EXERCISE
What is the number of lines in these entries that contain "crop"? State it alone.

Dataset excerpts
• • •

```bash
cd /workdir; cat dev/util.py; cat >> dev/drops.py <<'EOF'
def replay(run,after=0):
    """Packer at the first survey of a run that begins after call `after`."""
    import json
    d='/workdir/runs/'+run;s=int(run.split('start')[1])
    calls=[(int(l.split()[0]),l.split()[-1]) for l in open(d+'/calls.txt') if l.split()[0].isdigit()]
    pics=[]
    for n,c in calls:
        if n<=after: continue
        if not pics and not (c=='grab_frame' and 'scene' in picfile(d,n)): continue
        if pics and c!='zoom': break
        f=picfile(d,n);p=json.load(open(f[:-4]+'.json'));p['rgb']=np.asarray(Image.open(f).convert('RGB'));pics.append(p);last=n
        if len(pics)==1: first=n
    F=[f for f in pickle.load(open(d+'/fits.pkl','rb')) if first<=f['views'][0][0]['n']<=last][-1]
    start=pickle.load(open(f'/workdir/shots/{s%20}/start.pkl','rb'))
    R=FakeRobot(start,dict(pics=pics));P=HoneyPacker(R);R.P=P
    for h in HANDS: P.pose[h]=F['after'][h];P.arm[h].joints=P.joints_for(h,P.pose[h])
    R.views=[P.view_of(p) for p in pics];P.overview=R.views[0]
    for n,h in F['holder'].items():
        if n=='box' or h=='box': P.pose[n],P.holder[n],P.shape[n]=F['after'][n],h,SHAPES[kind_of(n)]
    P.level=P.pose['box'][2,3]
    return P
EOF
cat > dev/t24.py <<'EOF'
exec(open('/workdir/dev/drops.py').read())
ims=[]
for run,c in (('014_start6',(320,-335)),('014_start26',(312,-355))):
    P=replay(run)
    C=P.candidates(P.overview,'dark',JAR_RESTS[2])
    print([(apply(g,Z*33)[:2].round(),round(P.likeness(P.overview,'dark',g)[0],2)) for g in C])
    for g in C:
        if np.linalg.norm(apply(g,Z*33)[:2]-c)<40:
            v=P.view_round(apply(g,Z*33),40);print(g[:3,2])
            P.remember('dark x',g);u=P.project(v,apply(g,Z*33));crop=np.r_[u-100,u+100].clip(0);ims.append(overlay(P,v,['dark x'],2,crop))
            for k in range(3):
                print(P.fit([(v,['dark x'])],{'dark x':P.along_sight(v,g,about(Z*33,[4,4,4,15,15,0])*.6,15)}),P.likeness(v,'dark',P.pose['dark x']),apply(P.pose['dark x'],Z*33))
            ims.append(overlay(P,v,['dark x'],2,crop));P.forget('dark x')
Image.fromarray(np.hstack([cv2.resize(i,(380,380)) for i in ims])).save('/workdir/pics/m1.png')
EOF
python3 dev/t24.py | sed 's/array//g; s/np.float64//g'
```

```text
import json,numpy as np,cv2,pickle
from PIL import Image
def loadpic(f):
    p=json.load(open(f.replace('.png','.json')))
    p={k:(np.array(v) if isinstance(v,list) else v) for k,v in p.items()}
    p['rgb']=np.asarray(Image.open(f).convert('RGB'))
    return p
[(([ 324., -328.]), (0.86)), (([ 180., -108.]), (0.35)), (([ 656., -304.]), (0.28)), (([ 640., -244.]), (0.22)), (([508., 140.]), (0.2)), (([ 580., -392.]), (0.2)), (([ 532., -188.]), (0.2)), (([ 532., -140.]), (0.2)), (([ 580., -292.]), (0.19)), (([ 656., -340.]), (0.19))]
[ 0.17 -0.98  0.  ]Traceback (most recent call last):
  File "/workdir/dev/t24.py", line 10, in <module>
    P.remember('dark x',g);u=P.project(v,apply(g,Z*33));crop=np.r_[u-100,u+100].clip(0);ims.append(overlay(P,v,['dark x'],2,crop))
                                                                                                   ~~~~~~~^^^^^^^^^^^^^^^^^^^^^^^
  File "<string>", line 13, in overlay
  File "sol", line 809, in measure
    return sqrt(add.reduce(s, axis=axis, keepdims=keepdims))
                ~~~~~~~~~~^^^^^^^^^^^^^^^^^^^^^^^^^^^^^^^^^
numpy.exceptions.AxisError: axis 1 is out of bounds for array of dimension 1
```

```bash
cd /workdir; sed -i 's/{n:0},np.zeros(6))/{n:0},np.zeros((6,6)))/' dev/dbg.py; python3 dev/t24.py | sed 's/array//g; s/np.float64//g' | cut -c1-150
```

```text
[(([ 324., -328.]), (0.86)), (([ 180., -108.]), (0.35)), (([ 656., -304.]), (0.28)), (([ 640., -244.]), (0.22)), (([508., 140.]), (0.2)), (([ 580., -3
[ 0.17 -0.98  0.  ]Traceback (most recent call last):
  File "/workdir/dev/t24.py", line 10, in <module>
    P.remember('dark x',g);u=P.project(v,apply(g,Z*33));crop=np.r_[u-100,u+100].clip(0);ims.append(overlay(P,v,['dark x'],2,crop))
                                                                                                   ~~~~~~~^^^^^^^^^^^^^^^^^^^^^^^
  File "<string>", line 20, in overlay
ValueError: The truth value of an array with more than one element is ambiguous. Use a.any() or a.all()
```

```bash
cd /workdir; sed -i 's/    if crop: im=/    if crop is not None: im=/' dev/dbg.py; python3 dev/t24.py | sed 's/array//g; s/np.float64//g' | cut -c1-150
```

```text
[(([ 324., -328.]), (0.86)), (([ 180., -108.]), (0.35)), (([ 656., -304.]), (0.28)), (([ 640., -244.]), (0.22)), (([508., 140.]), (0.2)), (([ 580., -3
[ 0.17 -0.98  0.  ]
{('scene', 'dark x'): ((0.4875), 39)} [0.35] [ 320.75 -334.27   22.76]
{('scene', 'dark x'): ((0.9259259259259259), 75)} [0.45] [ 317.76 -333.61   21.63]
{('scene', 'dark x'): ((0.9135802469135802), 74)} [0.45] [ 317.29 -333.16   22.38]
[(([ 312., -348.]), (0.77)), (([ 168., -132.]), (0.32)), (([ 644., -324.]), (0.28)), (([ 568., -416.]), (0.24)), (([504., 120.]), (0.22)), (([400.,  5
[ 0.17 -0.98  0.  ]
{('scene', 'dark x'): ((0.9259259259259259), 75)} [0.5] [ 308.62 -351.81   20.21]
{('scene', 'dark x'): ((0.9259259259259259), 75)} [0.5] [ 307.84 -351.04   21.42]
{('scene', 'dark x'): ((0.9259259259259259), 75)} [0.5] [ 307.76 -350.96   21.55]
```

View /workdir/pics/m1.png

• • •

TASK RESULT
5